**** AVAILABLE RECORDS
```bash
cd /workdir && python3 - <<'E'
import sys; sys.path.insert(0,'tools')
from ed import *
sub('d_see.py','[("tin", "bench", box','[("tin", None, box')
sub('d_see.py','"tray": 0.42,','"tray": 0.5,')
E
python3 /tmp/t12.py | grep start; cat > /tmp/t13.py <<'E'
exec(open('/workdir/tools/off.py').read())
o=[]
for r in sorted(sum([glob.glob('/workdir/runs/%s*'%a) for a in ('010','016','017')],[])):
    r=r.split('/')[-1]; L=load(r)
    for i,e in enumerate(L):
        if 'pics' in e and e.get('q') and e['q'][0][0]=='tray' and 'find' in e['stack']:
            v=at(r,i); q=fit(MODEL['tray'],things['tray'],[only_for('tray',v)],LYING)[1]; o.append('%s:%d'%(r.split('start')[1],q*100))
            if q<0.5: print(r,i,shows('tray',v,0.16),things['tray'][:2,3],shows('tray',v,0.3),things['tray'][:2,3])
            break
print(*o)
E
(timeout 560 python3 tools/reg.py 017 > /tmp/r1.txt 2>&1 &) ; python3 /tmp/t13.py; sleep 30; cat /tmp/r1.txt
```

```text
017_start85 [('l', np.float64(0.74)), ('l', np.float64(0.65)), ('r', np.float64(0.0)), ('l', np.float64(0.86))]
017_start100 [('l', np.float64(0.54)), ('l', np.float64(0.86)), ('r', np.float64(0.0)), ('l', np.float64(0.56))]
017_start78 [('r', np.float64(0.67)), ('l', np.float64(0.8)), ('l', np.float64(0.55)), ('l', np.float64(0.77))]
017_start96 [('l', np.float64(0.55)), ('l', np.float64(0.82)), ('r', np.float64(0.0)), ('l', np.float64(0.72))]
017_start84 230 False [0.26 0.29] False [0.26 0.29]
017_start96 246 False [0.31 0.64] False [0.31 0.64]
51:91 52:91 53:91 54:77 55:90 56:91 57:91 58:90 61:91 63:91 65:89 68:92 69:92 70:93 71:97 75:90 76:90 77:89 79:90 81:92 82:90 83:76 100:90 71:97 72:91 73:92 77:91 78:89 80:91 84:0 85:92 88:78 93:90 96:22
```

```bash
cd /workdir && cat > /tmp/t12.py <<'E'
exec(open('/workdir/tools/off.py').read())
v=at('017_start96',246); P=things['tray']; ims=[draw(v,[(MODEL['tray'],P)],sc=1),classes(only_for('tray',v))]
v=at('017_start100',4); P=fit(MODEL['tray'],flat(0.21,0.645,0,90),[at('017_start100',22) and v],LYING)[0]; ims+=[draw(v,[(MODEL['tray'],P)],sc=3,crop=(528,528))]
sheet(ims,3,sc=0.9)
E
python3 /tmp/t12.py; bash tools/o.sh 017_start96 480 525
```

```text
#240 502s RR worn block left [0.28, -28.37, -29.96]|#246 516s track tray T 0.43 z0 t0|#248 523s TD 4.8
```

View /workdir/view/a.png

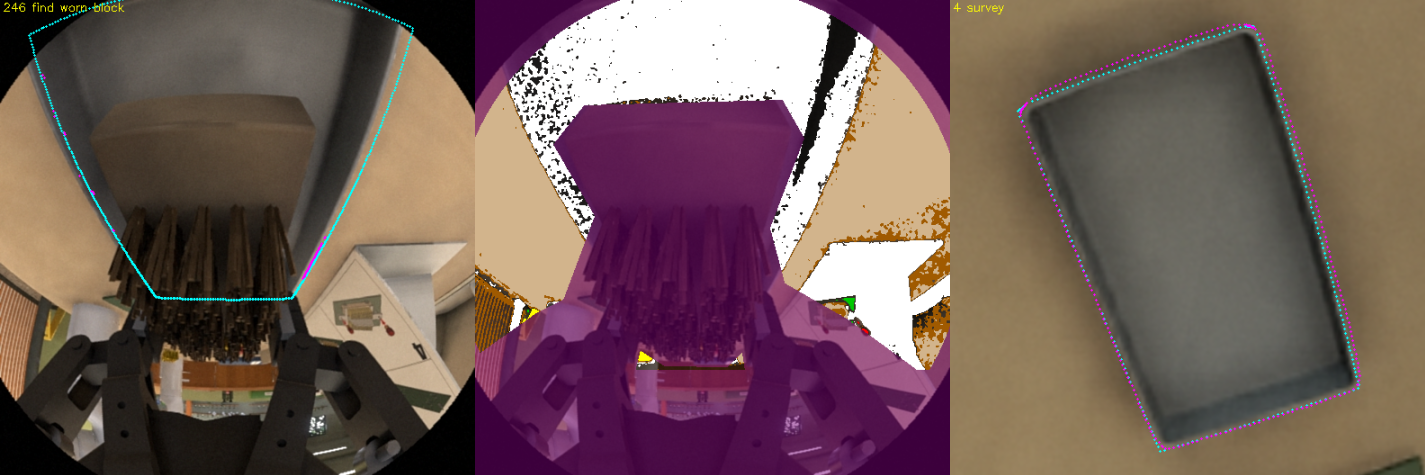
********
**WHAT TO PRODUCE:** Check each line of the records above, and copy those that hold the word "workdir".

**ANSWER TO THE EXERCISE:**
cd /workdir && python3 - <<'E'
exec(open('/workdir/tools/off.py').read())
for r in sorted(sum([glob.glob('/workdir/runs/%s*'%a) for a in ('010','016','017')],[])):
cd /workdir && cat > /tmp/t12.py <<'E'
exec(open('/workdir/tools/off.py').read())
View /workdir/view/a.png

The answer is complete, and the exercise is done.